Und schließlich bricht in diese Alltagswelt doch der Krieg ein – die „Nationale Islamische Bewegung Afghanistans“, deren bärtige Männer in Dokumentaraufnahmen zu sehen sind, wird bald Kabul erreichen. Rauchend liegt der Heimleiter im Bett, sieht die Nachrichten im Fernsehen. Die Sorge um die Kinder, das ist zu spüren, treibt ihn um. Das Essen wird schlechter, es sind Fliegen darin, die Frau im Büro trägt jetzt Schleier, kein Leninbild mehr da. Mit Blick für Requisiten und Kulissen versetzt die junge Regisseurin (Jahrgang 1990) ihre Figuren in eine Zeit, die sie selbst nicht erlebt hat. Die Idee zum Film kam ihr bei der Lektüre des Tagebuchs ihres Freundes Anwar, der darin seine Zeit in Kabul als Obdachloser und Kinderheimbewohner beschreibt. „Seine Aufzeichnungen nahmen mich mit auf eine Reise durch die Geschichte Afghanistans der letzten vierzig Jahre, und zwar aus der unschuldigen Perspektive eines Waisenkindes. Er war ein Kind, das in einem Krieg steckte, der nicht sein Krieg war.“
Die halbwüchsigen Laiendarsteller, in Afghanistan gecastet, durch behördliche Labyrinthe nach Tadschikistan gebracht, wo die Landschaft noch so afghanisch ist, dass viele Aufnahmen dort stattfinden konnten. Der Film wurde von vielen europäischen Länder ko-finanziert, doch bevor die afghanischen Darsteller auch in Europa drehen konnten, vergingen ganz vier Monate – für Dreharbeiten eine Ewigkeit – für Behördengänge. Die Beschaffung von Schengen-Visa schien fast aussichtslos, bis die Crew über Umwege das Kunststück vollbrachte. Für das Heim wurde ein tadschikisches Gebäude gefunden, das, zuvor ein Bordell, umgebaut werden konnte. Durchgängige, großzügige Räume sind für das visuelle Konzept der Regisseurin wichtig. Oft genug geht die Kamera mit den Handlungsereignissen in den Räumen mit und erzeugt damit ein Höchstmaß an physischer Dynamik. Dabei bleibt der Film visuell unspektakulär, auf Effekte hat Sadat es nicht abgesehen.

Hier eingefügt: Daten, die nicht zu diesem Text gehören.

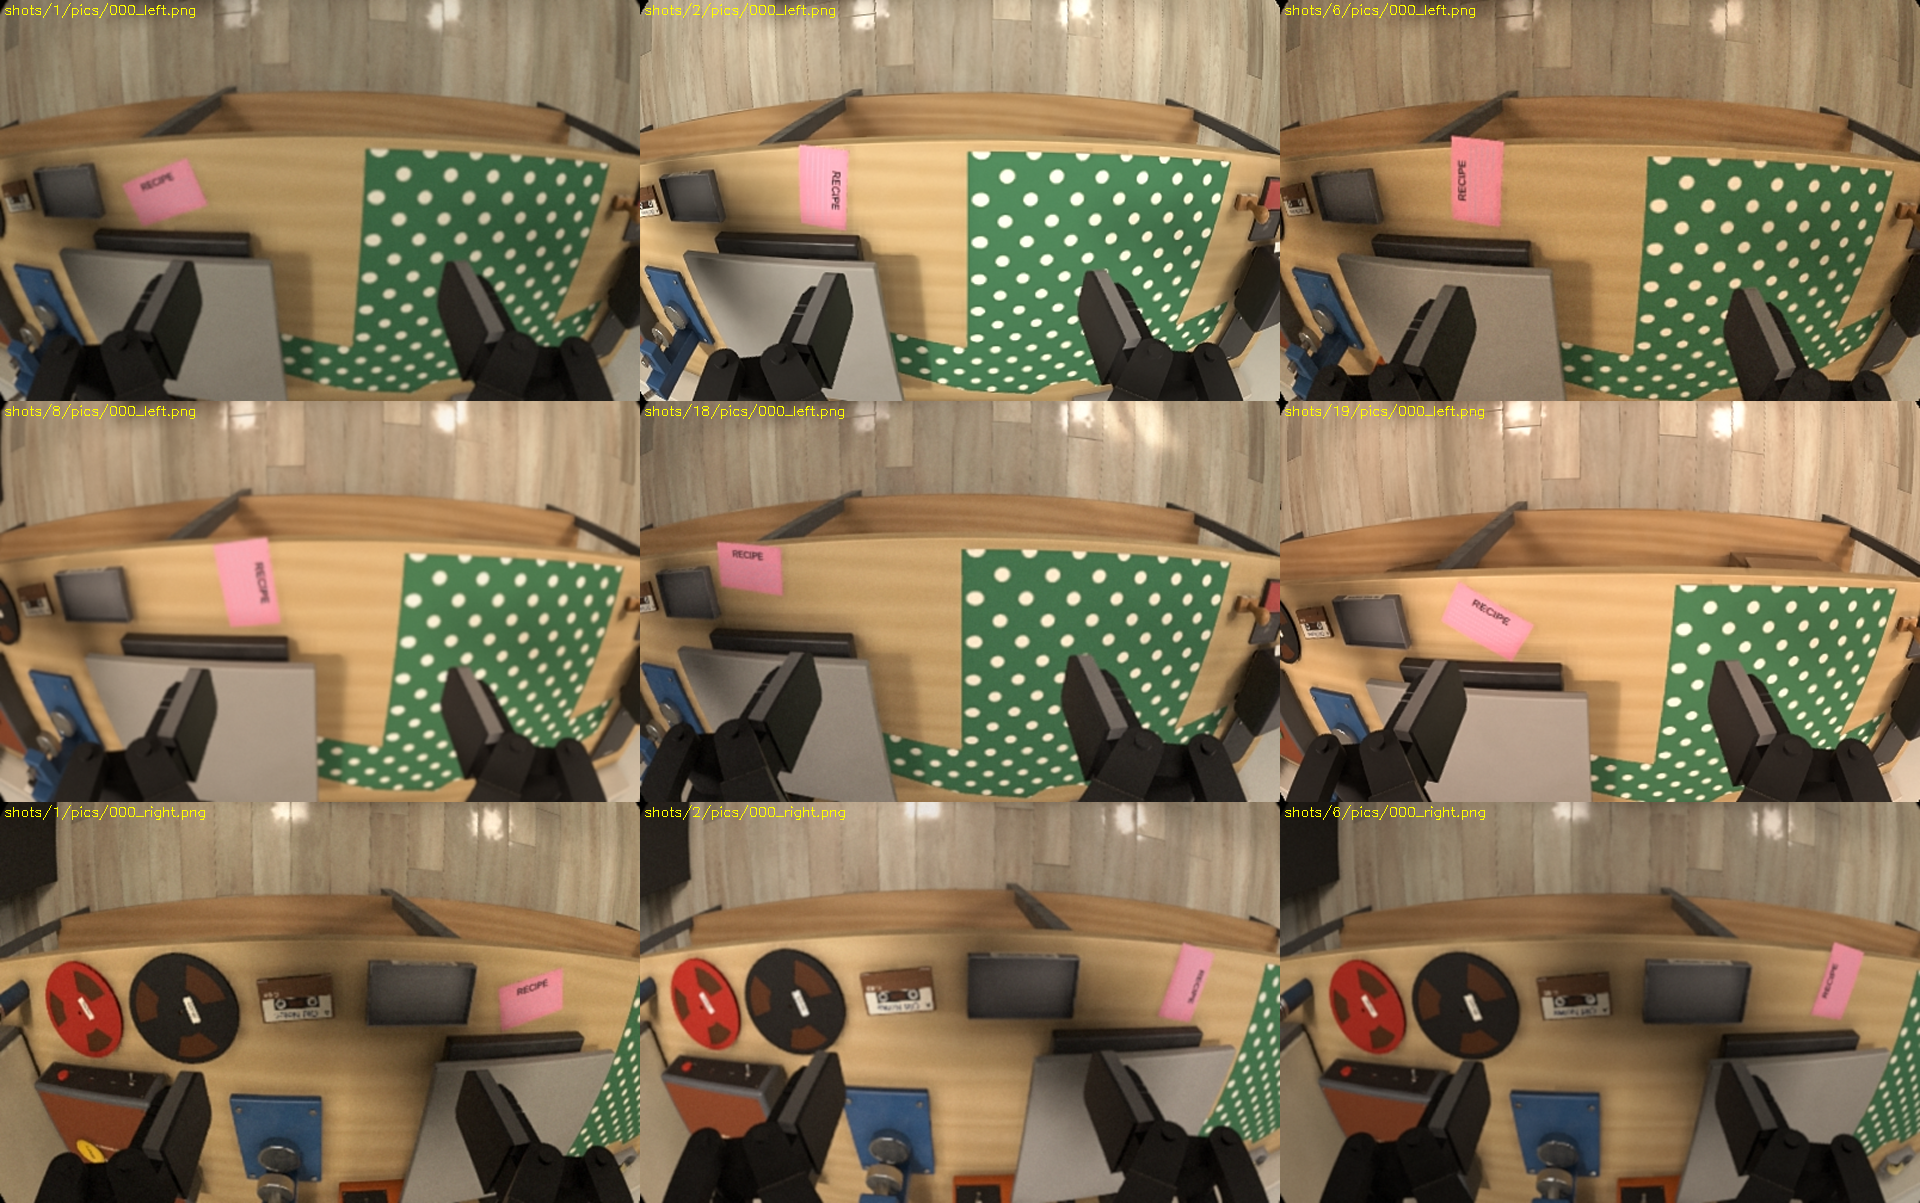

Das Drama des Machtwechsels von der sowjetisch unterstützten Regierung zu den Mudschaheddin 1992 kommt auf leisen Sohlen durch die Straßen zum Heim. Gekonnt baut die Regisseurin die Spannung auf, geht mit der Kamera mit, als der Heimleiter die Kinder vom Hof ins Gebäude zu drängen sucht. Eine dunkle Menschenmasse wälzt sich die Fahrbahn entlang. So sehen Pogrome aus, Umstürze, so kündigen sich Massaker an. Und dann gelingt der Regisseurin ein explosiver Schluss. Die Poesie des Kinos, hier ist sie.